Although the fuel pipe 17 is provided with a fuel pipe 4 and an outflow pipe 42, the same function can be ensured by constructing a conduit corresponding to the inflow pipe and the outflow pipe by rubber molding or the like on the fuel pipe 17.

[Effects of the Invention] As described above, according to the present invention, forced circulation of fuel within the injector is enabled with a substantially single-tube configuration, resulting in cost reduction and installation by shortening the manufacturing process. Space is reduced, miniaturization is achieved, serviceability is improved, fuel pipe manufacturing is facilitated, costs are reduced and reliability is improved, and the number of installation parts is reduced by half, making fuel pipes easier to manufacture. This has the effect of preventing leaks and improving safety.

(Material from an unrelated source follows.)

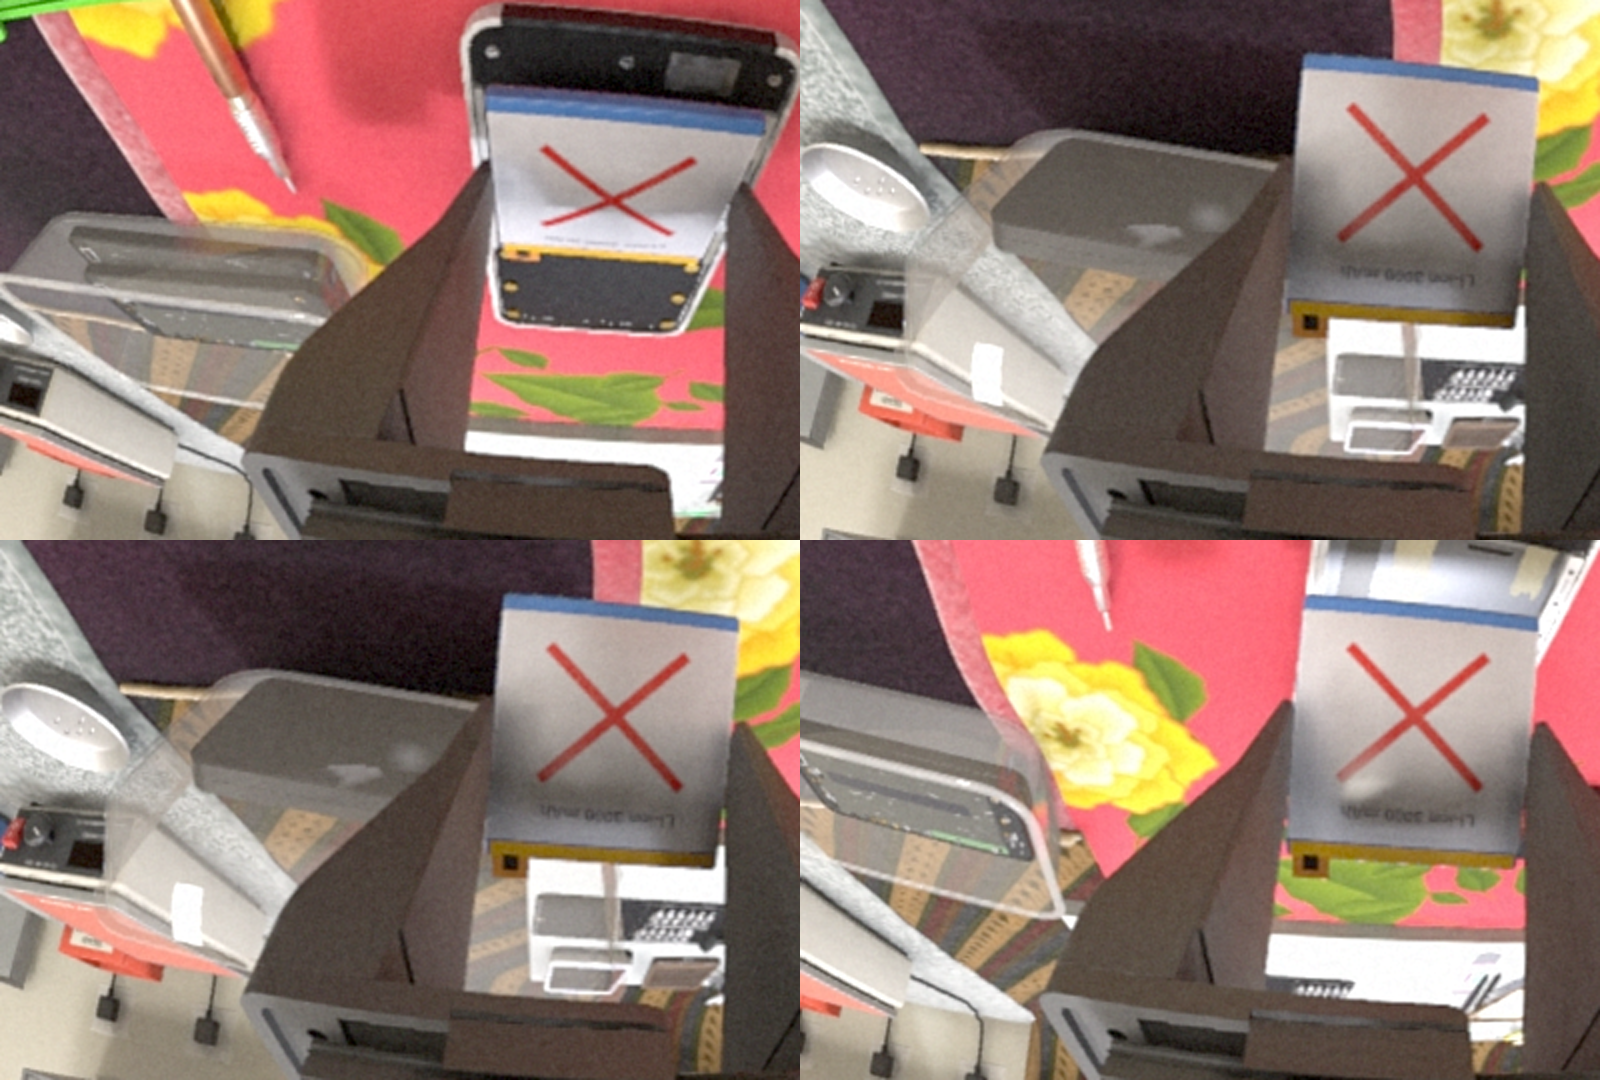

[Brief explanation of the drawing]

1, 2, and 3 are the first and second embodiments of the present invention, respectively.
．． FIG. 7 is a sectional view showing a third embodiment.

Claims (1)

[Claims] 10. In a fuel injection device that supplies fuel via a fuel pipe to an electromagnetic fuel injection valve attached to each cylinder of an engine for injection, an inflow that serves as a flow path for supplying fuel from the combustion pipe to the electromagnetic fuel injection valve. , a pipe and an outflow pipe serving as a flow path for returning part of the fuel to the fuel pipe are arranged concentrically, and the electromagnetic type A fuel injection device characterized by comprising means for creating a pressure difference that serves as a pressure source for forcibly circulating fuel within a fuel injection valve. 2. The pressure difference serving as the pressure source is a pressure difference between the dynamic pressure of the fuel flow received by the inflow pipe and the back pressure generated in the outflow pipe. fuel injector, 3. The fuel according to claim 1, wherein the pressure difference serving as the pressure source is a pressure difference between the dynamic pressure of the fuel flow received by the inflow pipe and the static pressure generated in the outflow pipe. Injection device.